Ottoline and the Yellow Cat
- Author: Chris Riddell
- Illustrator: Chris Riddell
- Language: English
- Series: Ottoline
- Genre: Children's
- Publisher: Macmillan
- Publication date: 2 February 2007
- Publication place: United Kingdom
- Pages: 176 pp
- ISBN: 978-1-4050-5057-9
- OCLC: 73956216
- Followed by: Ottoline Goes to School

= Ottoline and the Yellow Cat =

2007 children's book by Chris Riddell

Ottoline and the Yellow Cat is a 2007 children's book by Chris Riddell. It won the Nestlé Children's Book Prize Gold Award and the Red House Children's Book Award for Younger Readers. It was also shortlisted for the Kate Greenaway Medal and nominated for the Carnegie Medal.

==Characters==
Ottoline Brown
Ottoline Brown is the main protagonist of the Ottoline series. She lives in Pepperpot Building in Apartment 243 with a creature named Mr Munroe. Ottoline's parents go on trips to other countries, leaving Mr Munroe to care for her. It is hinted that Ottoline's parents were coming back from their trips to see her. She likes writing in her notebook and splashing in puddles. She is also interested in solving mysteries and keeping collections (like her Odd Shoe Collection and her Postcard Collection). Ottoline has a diploma in disguising from a school named Who R U. She usually changes her hairstyle and is cared for by McBean's Cleaning Service, The Smiling Dragon Clothes-Folding Co, Marion's Bathroom Supplies, The Home-Cooked Meal Co, Smith & Smith Pillow-Plumping And Curtain Drawing Technicians, The 1000-Strong Lightbulb-Changing Co and The Door-Handle Shiners Inc. She is a little detective.

Mr Munroe
Mr Munroe is Ottoline's friend and is from a bog in Norway. He is a little creature with long, straight hair that Ottoline likes to brush.
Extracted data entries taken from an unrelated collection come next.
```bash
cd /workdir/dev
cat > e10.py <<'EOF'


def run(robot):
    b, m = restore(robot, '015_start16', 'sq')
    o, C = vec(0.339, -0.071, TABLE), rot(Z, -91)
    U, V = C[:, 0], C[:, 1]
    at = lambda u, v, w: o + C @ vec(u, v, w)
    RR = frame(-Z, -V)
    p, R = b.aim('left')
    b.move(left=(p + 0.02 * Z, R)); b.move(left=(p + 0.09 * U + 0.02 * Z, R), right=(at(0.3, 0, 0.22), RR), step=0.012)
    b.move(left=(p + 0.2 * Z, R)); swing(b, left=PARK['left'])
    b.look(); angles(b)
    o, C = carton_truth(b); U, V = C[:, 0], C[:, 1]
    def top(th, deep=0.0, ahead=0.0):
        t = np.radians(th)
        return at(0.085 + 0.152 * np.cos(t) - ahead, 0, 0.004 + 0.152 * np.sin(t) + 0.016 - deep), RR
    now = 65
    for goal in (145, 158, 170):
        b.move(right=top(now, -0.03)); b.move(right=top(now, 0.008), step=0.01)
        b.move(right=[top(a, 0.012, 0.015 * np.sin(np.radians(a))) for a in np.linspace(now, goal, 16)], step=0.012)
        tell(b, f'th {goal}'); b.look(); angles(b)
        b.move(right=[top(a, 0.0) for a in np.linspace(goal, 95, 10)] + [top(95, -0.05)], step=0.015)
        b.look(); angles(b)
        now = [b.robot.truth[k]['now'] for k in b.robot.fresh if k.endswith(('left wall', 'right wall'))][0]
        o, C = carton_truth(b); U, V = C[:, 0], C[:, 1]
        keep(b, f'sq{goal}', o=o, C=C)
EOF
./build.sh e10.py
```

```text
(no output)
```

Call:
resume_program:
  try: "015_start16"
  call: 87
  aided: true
It is also hinted that Mr Munroe also has a diploma from Who R U. In the book, he disguises himself as a dog named Bimby Bottlenose II, Emperor of Heligoland, Pedigree Norwegian Lapdog (to which they called him Nosey). He draws a map of Apartment 243, for Ottoline to catch the Yellow Cat while trying to steal the money from Ottoline's apartment. Mr Munroe was found by Ottoline's parents in Norway and taken in. He was given a coat and a pair of sunglasses by Ottoline's parents. Mr Munroe lived with Ottoline since she was a baby and they were best friends ever since.

The Yellow Cat
The Yellow Cat is the main antagonist of the story. She runs a company with Clive, a talking parrot. The company's dogs usually run away from their owners and back to the Yellow Cat with a map containing information about where the money and jewels were. She is friends with Butch Hilburg, Rupe the Fang, Snarler McMurtagh and The Sundance Pup. (She was friends with "Bimby" for a short while). Yellow Cat was finally caught at the end of the book, after trying to steal from Ottoline's parents. She was caught and arrested by the Pet Police. Yellow Cat is quite selfish and greedy. Not much is known about her.

The Bear
The Bear is a bear found by Ottoline, stealing clothes from other people. He lives in the basement which he says is much cosier than his cave. He is taking a holiday instead of hibernating. The Bear's secret is kept by Ottoline, and he keeps quiet about Ottoline eavesdropping on other people. He dresses up as Lady Ursula Jansen-Smith, to try and buy "Bimby" (Mr Munroe) from the Yellow Cat. He appears at the end, hugging the Yellow Cat to try and stop her from escaping. It is hinted in Ottoline's parent's letter that the Bear lives with Ottoline and Mr Munroe after being found. The Bear is not like a stereotypical bear, and he is actually quite nice. He lived in the laundry room and stole clothes from other people.

Ottoline's parents
Ottoline's parents are never seen during the book, but Ottoline's mother writes her postcards from wherever they are. They refer to Ottoline as "O", and call each other Ma and Pa. Pa is mentioned in the postcards, but he never writes her one himself. Ma seems to know that Ottoline got a diploma and that the Bear is now living with them in Apartment 243. Ma and Pa send Ottoline gifts from many companies to take care of her. Ottoline is going to join Ma and Pa's adventures when she is older. They have many collections from other countries.